Below is the latest The Pain -- When Will It End?
Updated 10/27/04

Artist's Statement

The aide said that guys like me were “in what we call the reality-based community,’ which he defined as people who ‘believe that solutions emerge from your judicious study of discernable reality.’ I nodded and murmured something about enlightenment principles and empiricism. He cut me off. ‘That’s not the way the world really works anymore,’ he continued. ‘We’re an empire now, and when we act, we create our own reality. And while you’re studying that reality—judiciously, as you will—we’ll act again, creating other new realities, which you can study too, and that’s how things will sort out. We’re history’s actors… and you, all of you, will be left just to study what we do.'

-from Ron Suskind’s article
“Without a Doubt” from the
New York Times Magazine
10/17/04

Well, there it is. It’s been evident for some time now that the Bush administration doesn’t have much contact with reality, but I’d always hoped this was accidental rather than an active disdain. It’s sort of breathtaking to see it so arrogantly stated out loud. They actually believe that the laws of History no longer apply to them. Philosophically, it’s a deformed bastard child of Jacques Derrida and Joe Stalin. “We’re an empire now”—this is meant as a naive boast, as though the guy had never heard of the Sack of Rome, or Waterloo, or Hiroshima. Well, it’s possible that they’re getting a belated introduction to reality in Iraq. But I’m afraid they may be ineducable. After all, if you don’t believe in reality-based decisions, how can you ever learn anything you don’t already know? Already they’re talking tough about Iran. The President himself exemplifies this kind of feckless, smirking certainty, secure in the knowledge that his policies are guided by the hand of God, not by fickle, ephemeral facts. The only problem with this policy is that--duh--there’s no God. The free world is led by George Bush’s invisible friend.

Philip K. Dick, who had some issues with Reality of his own, had a good, no-bullshit, hands-on definition of Reality: “that which, when you stop believing in it, doesn’t go away.” I find this strangely comforting.
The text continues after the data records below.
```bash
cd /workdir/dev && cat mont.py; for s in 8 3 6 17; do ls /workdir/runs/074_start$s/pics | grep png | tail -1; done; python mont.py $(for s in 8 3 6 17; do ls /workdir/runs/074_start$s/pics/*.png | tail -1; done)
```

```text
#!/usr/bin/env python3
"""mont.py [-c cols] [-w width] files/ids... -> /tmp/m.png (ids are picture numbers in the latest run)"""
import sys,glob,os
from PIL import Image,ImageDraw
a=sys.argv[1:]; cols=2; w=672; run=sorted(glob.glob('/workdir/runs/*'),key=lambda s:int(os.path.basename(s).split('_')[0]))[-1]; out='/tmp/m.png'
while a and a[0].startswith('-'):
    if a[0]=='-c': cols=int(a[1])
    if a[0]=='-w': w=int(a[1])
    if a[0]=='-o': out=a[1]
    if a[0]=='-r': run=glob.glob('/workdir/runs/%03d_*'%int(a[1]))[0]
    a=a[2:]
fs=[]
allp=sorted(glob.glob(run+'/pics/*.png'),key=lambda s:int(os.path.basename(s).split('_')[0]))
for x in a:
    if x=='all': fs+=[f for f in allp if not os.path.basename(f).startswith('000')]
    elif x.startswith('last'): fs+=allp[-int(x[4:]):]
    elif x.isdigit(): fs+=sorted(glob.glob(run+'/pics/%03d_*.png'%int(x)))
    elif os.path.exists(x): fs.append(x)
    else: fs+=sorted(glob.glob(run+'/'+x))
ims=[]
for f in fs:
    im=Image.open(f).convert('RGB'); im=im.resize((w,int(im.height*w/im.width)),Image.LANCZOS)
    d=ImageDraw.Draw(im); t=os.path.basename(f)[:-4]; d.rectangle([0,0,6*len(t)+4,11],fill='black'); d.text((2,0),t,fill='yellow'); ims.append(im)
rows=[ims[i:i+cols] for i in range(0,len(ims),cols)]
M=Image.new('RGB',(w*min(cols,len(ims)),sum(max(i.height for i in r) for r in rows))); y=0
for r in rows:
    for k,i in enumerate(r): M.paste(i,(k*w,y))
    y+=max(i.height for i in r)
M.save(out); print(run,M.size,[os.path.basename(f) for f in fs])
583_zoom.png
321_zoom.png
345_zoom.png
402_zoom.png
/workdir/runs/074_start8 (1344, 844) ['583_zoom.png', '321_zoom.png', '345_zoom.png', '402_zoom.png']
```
I have this weird faith I can’t seem to shake—no doubt a vestige of my Christian upbringing—not in Truth but in Reality. Not divine justice or karma so much as good old cause and effect. If you’re fucking up, eventually you will find out: you can convince yourself, and maybe even everyone else, that you don’t have a drinking problem for decades, right up until the day your eyeballs turn yellow and you die. If I’m right and the Bush administration is wrong about everything, eventually we’ll know it: they can spin the statistics any way they want, but millions of people are still out of work; they can reassure the voters that we’re winning the War on Terror, but our boys keep coming home in boxes.

In other words, George Bush thinks he’s Bugs Bunny, able to define reality on his own terms from moment to moment—in the middle of being pursued by Elmer Fudd he suddenly stops on a dime, whirls around, throws confetti in the air, blows a horn and screams “HAP-py New Year!’ and Elmer, hopelessly befuddled, has no choice but to drop his gun, dance, and celebrate, even though it’s July. Bugs throws on a wig and a dress and poor Elmer instantly falls in love. But I grew up watching Bugs Bunny; Bugs Bunny was a hero of mine; George W. Bush is no Bugs Bunny. Bush is more like Wile E. Coyote, confidently assured of his own supra-genius, chuckling and rubbing his hands in gleeful anticipation, his master plan meticulously plotted out on a big architectural drawing board, his hi-tech ACME hardware expensive and brand-new, but his scheme is fundamentally flawed and, more importantly, completely deranged.

And Osama bin Laden? He’s the fuckin’ Roadrunner, man.